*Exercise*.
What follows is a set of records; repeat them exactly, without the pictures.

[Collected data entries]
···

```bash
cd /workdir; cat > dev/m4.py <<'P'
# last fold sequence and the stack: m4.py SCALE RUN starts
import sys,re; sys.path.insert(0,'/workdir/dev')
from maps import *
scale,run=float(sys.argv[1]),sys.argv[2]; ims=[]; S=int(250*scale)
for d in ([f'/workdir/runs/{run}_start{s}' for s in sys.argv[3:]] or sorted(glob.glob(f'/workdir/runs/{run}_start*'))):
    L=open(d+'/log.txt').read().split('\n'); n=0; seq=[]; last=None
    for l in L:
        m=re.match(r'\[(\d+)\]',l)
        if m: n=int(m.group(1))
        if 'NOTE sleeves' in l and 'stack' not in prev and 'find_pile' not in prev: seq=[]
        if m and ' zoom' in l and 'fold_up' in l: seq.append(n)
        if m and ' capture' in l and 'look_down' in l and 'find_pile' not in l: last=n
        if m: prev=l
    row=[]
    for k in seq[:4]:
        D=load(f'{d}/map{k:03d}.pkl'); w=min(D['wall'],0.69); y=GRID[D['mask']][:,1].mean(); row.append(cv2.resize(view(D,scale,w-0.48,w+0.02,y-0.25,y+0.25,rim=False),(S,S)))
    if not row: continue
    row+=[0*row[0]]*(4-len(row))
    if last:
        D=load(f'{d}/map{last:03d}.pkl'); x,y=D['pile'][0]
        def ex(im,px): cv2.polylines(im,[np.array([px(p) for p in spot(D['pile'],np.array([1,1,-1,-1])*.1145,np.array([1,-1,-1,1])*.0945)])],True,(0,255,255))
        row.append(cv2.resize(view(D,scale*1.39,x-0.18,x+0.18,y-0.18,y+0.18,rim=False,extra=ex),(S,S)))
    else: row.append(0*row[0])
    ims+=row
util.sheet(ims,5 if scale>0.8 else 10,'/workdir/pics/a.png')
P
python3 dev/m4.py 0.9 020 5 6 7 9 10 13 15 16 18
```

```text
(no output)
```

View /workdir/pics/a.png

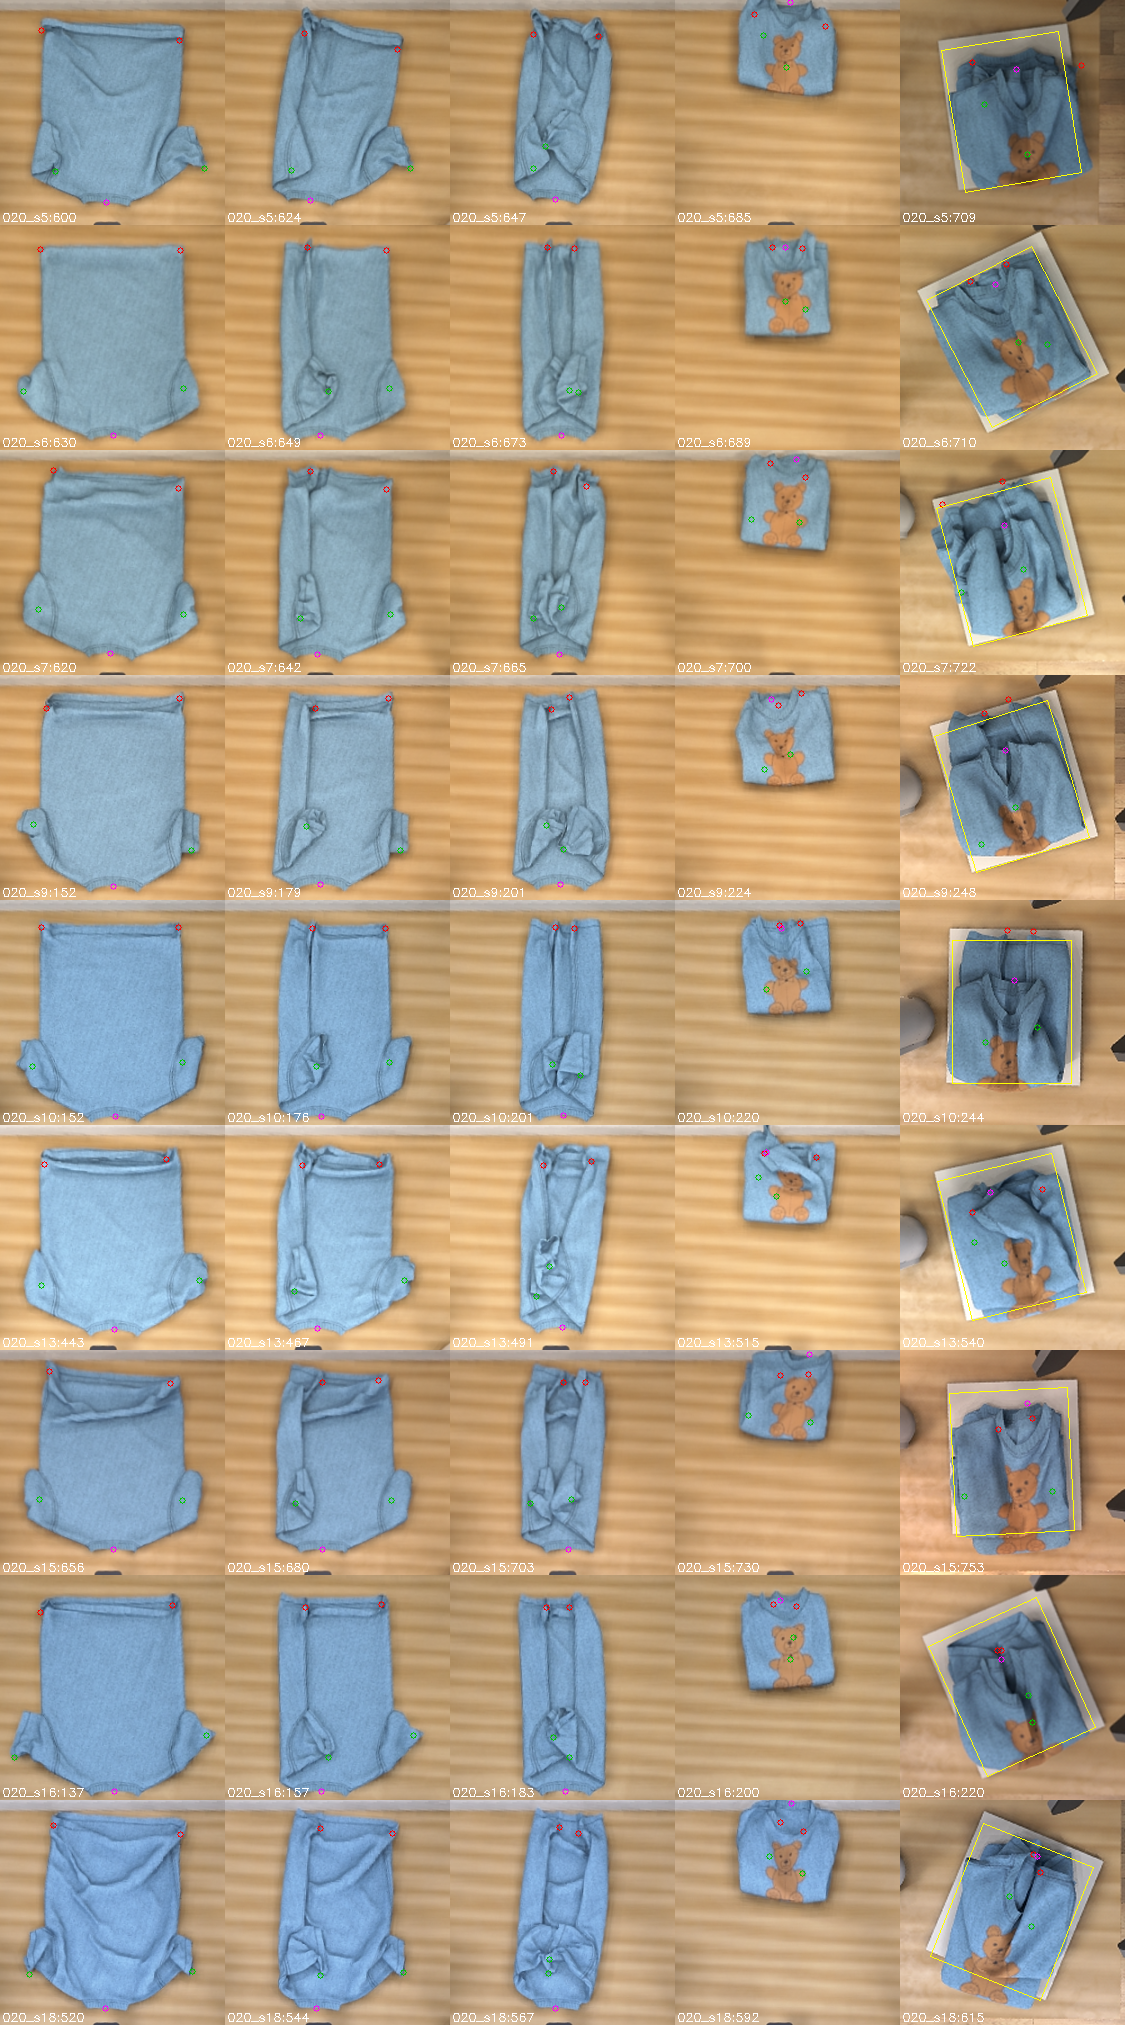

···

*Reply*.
```bash
cd /workdir; cat > dev/m4.py <<'P'
# last fold sequence and the stack: m4.py SCALE RUN starts
import sys,re; sys.path.insert(0,'/workdir/dev')
from maps import *
scale,run=float(sys.argv[1]),sys.argv[2]; ims=[]; S=int(250*scale)
for d in ([f'/workdir/runs/{run}_start{s}' for s in sys.argv[3:]] or sorted(glob.glob(f'/workdir/runs/{run}_start*'))):
    L=open(d+'/log.txt').read().split('\n'); n=0; seq=[]; last=None
    for l in L:
        m=re.match(r'\[(\d+)\]',l)
        if m: n=int(m.group(1))
        if 'NOTE sleeves' in l and 'stack' not in prev and 'find_pile' not in prev: seq=[]
        if m and ' zoom' in l and 'fold_up' in l: seq.append(n)
        if m and ' capture' in l and 'look_down' in l and 'find_pile' not in l: last=n
        if m: prev=l
    row=[]
    for k in seq[:4]:
        D=load(f'{d}/map{k:03d}.pkl'); w=min(D['wall'],0.69); y=GRID[D['mask']][:,1].mean(); row.append(cv2.resize(view(D,scale,w-0.48,w+0.02,y-0.25,y+0.25,rim=False),(S,S)))
    if not row: continue
    row+=[0*row[0]]*(4-len(row))
    if last:
        D=load(f'{d}/map{last:03d}.pkl'); x,y=D['pile'][0]
        def ex(im,px): cv2.polylines(im,[np.array([px(p) for p in spot(D['pile'],np.array([1,1,-1,-1])*.1145,np.array([1,-1,-1,1])*.0945)])],True,(0,255,255))
        row.append(cv2.resize(view(D,scale*1.39,x-0.18,x+0.18,y-0.18,y+0.18,rim=False,extra=ex),(S,S)))
    else: row.append(0*row[0])
    ims+=row
util.sheet(ims,5 if scale>0.8 else 10,'/workdir/pics/a.png')
P
python3 dev/m4.py 0.9 020 5 6 7 9 10 13 15 16 18
```

```text
(no output)
```

View /workdir/pics/a.png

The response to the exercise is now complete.